Jolene’s mom is addicted to oxycodone after a severe injury in an auto accident. She is incapacitated and completely ignores her daughter. Jolene finds some joy at the library watching “The Desert Aviator,” a live-stream show starring a young girl who flies an Ultralight plane over the Arizona desert. The two become friends, and then one day, as Jolene watches, Addie screams and crashes the Ultralight into the desert floor. The audio and visual livestream is immediately lost.

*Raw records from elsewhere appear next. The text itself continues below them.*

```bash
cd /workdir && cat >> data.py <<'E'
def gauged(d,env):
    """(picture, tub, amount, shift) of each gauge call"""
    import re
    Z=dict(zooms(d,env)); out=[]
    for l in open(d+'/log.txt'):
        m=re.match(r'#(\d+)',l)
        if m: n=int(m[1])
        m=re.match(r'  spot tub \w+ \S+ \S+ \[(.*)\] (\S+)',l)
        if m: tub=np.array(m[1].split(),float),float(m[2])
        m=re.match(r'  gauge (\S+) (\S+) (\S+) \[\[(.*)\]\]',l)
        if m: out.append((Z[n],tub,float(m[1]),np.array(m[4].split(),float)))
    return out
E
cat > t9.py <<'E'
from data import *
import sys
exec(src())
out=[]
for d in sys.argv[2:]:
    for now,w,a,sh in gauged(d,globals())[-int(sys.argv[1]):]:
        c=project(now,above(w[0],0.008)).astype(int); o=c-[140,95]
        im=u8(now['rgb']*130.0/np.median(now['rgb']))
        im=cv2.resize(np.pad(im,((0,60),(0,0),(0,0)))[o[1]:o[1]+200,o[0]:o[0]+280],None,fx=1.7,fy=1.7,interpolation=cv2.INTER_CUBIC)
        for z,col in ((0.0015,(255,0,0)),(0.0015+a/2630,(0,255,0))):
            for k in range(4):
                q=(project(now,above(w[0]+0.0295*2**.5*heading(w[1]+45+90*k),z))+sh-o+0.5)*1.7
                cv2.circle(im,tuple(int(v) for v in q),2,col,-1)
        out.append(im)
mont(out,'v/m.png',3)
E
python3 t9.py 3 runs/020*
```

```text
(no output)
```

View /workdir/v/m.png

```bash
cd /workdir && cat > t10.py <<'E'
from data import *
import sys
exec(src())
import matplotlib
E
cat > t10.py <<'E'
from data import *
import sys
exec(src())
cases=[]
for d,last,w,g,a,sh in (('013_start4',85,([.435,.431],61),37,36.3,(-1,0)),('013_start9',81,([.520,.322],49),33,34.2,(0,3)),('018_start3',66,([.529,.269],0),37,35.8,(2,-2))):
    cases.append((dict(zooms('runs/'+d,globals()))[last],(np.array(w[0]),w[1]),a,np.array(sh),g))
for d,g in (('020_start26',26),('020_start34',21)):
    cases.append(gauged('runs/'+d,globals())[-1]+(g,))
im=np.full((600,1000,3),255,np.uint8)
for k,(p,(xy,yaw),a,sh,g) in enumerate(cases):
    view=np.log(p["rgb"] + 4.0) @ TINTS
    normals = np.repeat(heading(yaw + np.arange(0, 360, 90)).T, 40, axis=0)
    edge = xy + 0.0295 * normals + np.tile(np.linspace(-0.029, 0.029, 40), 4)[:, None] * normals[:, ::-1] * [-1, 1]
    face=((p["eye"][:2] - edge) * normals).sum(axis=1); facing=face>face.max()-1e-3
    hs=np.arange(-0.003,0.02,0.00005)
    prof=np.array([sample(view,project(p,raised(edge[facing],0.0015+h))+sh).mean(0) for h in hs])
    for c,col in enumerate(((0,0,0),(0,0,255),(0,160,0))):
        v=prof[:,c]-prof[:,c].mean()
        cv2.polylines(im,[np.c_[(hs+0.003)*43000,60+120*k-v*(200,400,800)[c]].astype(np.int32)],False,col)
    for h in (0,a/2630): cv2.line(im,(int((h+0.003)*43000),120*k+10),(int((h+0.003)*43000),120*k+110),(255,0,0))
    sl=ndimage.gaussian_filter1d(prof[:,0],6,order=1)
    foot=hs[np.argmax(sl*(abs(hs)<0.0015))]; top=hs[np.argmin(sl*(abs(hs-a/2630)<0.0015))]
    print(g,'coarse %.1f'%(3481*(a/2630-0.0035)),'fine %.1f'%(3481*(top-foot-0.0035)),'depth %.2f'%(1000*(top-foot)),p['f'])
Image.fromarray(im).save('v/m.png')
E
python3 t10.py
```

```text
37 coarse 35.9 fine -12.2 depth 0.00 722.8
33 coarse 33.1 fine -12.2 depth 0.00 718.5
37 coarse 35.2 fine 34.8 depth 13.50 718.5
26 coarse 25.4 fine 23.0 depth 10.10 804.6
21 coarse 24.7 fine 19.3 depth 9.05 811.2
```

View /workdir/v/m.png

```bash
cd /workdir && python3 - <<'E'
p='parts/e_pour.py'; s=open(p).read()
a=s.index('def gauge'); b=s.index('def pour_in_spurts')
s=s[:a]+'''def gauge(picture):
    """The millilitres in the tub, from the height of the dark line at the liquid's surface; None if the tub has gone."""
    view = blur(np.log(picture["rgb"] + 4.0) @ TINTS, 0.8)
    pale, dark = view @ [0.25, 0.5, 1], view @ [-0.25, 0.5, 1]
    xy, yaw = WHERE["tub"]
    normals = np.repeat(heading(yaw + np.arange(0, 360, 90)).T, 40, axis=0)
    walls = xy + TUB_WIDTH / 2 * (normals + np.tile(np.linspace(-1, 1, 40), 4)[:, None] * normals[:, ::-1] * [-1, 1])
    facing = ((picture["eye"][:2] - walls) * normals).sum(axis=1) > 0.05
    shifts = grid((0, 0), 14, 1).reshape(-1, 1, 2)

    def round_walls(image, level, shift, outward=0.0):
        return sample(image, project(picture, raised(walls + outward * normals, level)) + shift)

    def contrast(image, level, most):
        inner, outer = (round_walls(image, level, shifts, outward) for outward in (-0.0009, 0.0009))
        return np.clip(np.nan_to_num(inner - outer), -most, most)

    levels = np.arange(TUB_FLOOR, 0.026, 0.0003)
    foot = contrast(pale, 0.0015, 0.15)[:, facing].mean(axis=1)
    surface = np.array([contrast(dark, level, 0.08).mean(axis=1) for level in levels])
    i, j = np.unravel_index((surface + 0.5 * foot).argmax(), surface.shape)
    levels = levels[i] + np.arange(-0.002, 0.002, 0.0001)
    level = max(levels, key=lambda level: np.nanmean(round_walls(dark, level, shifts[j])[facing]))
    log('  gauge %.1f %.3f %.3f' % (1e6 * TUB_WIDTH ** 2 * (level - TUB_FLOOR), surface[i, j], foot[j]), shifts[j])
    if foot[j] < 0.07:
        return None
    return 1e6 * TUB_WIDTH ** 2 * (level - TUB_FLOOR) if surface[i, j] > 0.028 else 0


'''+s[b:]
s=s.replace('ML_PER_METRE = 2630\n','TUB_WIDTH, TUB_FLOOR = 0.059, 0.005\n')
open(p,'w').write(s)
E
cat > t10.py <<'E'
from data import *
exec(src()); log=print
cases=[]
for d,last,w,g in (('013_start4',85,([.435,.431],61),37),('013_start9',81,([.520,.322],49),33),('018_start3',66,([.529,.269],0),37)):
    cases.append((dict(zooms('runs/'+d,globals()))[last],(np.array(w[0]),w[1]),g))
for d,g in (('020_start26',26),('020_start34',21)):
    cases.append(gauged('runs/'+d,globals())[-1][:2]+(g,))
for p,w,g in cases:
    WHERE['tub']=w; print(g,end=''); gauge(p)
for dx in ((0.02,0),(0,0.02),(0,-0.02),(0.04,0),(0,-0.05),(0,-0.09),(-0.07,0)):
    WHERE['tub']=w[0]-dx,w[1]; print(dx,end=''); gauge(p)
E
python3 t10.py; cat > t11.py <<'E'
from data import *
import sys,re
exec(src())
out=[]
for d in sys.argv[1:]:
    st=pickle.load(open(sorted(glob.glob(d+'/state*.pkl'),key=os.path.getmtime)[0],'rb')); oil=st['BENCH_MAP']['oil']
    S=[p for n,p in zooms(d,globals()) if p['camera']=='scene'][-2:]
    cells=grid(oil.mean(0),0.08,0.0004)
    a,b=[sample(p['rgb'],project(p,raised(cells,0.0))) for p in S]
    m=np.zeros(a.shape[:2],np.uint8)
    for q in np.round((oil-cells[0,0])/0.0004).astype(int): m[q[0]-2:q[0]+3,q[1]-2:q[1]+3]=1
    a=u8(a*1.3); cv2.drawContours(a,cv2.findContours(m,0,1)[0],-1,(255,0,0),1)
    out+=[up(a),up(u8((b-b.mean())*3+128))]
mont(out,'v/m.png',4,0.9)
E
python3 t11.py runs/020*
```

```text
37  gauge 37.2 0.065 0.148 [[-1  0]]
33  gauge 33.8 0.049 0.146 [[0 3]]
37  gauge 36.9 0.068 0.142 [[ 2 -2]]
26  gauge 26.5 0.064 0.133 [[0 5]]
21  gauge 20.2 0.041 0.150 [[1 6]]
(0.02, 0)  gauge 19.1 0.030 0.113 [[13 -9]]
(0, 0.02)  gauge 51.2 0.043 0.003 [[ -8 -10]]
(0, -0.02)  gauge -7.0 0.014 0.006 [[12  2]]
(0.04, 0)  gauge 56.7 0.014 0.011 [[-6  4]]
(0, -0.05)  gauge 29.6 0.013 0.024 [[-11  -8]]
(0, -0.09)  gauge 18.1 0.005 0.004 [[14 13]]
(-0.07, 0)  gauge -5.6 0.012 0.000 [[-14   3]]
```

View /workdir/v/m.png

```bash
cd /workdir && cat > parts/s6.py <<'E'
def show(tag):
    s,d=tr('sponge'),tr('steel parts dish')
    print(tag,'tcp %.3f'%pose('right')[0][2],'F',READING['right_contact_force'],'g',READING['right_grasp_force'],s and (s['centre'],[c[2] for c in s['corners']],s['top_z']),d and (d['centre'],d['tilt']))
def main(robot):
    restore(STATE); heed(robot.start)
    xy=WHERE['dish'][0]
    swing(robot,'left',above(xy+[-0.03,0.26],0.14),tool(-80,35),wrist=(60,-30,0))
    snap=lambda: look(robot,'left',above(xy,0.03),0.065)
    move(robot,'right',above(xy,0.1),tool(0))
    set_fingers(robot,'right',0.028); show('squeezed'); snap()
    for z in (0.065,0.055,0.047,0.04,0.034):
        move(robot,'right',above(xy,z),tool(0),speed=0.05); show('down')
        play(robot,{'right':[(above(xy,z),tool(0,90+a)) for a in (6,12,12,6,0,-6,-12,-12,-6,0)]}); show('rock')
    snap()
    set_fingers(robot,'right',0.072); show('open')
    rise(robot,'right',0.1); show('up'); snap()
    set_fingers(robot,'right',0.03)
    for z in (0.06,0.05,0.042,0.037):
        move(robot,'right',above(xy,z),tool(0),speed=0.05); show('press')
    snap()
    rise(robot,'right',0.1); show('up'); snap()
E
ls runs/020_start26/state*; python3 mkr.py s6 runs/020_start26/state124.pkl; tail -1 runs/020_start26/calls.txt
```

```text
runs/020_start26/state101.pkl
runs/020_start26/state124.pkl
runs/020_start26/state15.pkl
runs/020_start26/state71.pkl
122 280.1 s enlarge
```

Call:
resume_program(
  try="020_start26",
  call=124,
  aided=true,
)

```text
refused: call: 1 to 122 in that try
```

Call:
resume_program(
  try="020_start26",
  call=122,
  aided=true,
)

Jolene is terrified for her friend. But everybody, from the Librarian to a local cop to the ranger station in the desert, refuses to listen to her. No one believes her. Even her mother is so spaced out that she can’t respond to Jolene’s pleas. And so the girl sets out on her own with her mom’s cell phone and charger, a credit card, a jug of water, some snacks, and a map she’s drawn to rescue her only “friend.” According to Jolene’s map, the crash is 300 miles away.
The following journey is arduous and desperate. Terrible things happen to Jolene, but she presses on, knowing the urgency of Addie’s situation. Along the way, a 17-year-old girl, Martina, is dragged into the impossible rescue and provides some help that a 12-year-old couldn’t manage.
But they run out of water and cell phone service. They are injured, exhausted, and out of strength. Despite all the obstacles, Jolene never loses sight of her goal and finally glimpses the crashed ultralight.
But the worst of the journey is ahead, with a very sick and injured Addie. Can they all survive?
Jolene’s strength and resilience will inspire readers. And the help that finally comes from strangers will encourage anyone who feels they are in desperate or hopeless circumstances. I highly recommend the book to adults as well as kids.